Once the module update concludes, every read of the migrated location will return migrated data, whether made via a distributed query, a select on a foreign PState, or a topology read. Rama automatically applies the migration function at read time. This means that your topology code and client queries can immediately expect to see the migrated data, without ever having to worry about handling the old schema or content.
Durable and Fault Tolerant
After deploying a migration, Rama begins iterating over your migrated PStates and re-writing migrated data back to disk. Like all PState reads and writes, this happens on the task thread, so there are no races. Rama does migration work as part of the streaming event batches and microbatches that are already occurring, so the additional overhead of background migration is minimal.
The rate of migration is tuned primarily via four dynamic options, two apiece for streaming and microbatching:
-
topology.stream.migration.max.paths.per.second -
topology.microbatch.migration.max.paths.per.second -
topology.stream.migration.max.paths.per.batch -
topology.microbatch.migration.max.paths.per.batch
With these options, you may tune the target number of paths for Rama to migrate each second, and limit the amount of migration work done in each batch. In our testing with the default dynamic option values, background migration work added about 15% and 7% task group load for streaming and microbatch topologies respectively, with one million paths per partition migrated in about 3 hours 15 minutes and 2 hours 45 minutes respectively (but this will depend on your hardware, append rate, and other configuration).
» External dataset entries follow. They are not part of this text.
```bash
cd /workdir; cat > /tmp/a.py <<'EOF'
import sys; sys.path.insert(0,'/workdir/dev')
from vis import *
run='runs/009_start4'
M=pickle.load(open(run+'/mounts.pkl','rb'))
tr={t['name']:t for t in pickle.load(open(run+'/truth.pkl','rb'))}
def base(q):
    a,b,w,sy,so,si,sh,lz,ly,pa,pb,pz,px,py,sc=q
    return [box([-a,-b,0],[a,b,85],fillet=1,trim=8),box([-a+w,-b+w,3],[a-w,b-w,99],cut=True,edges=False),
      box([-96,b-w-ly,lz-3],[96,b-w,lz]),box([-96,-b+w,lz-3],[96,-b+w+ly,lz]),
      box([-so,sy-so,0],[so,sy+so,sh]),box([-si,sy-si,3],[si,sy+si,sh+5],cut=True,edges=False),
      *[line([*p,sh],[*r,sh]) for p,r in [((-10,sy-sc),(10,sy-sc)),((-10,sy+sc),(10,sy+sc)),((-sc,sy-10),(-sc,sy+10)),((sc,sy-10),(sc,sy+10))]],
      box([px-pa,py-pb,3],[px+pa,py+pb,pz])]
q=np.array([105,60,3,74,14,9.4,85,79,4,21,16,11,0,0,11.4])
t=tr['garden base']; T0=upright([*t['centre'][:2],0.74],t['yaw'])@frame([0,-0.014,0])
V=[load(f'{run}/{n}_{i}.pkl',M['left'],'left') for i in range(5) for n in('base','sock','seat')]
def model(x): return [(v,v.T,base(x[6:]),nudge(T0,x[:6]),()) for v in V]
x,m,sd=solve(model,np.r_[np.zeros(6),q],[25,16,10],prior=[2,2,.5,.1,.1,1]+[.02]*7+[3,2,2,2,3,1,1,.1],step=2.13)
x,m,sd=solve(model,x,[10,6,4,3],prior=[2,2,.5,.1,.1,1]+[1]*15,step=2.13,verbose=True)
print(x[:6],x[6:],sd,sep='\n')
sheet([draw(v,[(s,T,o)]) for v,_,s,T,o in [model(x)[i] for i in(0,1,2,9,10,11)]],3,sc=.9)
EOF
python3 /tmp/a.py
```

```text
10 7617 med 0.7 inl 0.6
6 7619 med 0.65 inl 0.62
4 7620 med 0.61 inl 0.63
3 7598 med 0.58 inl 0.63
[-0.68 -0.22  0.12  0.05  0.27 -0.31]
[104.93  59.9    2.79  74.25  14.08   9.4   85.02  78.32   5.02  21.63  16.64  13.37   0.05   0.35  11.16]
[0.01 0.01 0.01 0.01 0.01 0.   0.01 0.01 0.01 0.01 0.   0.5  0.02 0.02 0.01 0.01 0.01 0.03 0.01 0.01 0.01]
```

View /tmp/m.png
If your Rama cluster has 128 partitions, this comes out to about 40M and 46M paths migrated per hour respectively.
Remember, Rama applications can be scaled up or down with a single CLI command, so if you need a little extra CPU to perform a migration or want to increase its rate, it’s trivial to do.
Migrations are done in a fault tolerant manner; they will progress and eventually complete even in the face of leader switches, worker death, and network disconnection issues, with no intervention from a cluster operator required.
Migration status details are visible in the UI, at the top-level modules page down through to the individual PState pages. If the monitoring module is deployed, detailed migration progress metrics are also available.
These three screenshots taken from the cluster UI of one of our test clusters show how migration status is surfaced at the module, module instance, and PState levels:



On an individual PState’s page, the PState’s schema, migration status, and collection of tasks undergoing migration are displayed:

If the monitoring module is deployed, then migration progress metrics are also available per-PState:

Once your migration completes, you are free to remove the migration from your source code and forget it ever happened.
Conclusion
Schema evolution is an inevitable part of application development. Existing databases have varied levels of support for it: none at the low end, but even at the high end, SQL databases leave much to be desired in terms of expressivity, operational ease, and fault tolerance.
Rama was built with schema evolution in mind: with event-sourcing at its core, you’ll never “forget” anything once known, and you’ll always have the ability to derive new PState views from existing depot data.
With Rama’s new instant PState migration feature, the story gets even better: you now have the power to update your PStates’ schemas and data in-place, via the powerful programming language you’re already using, instantly and without any operational pain.
As always, we’re excited to see what kinds of novel applications are unlocked by this new leap forward in development ease.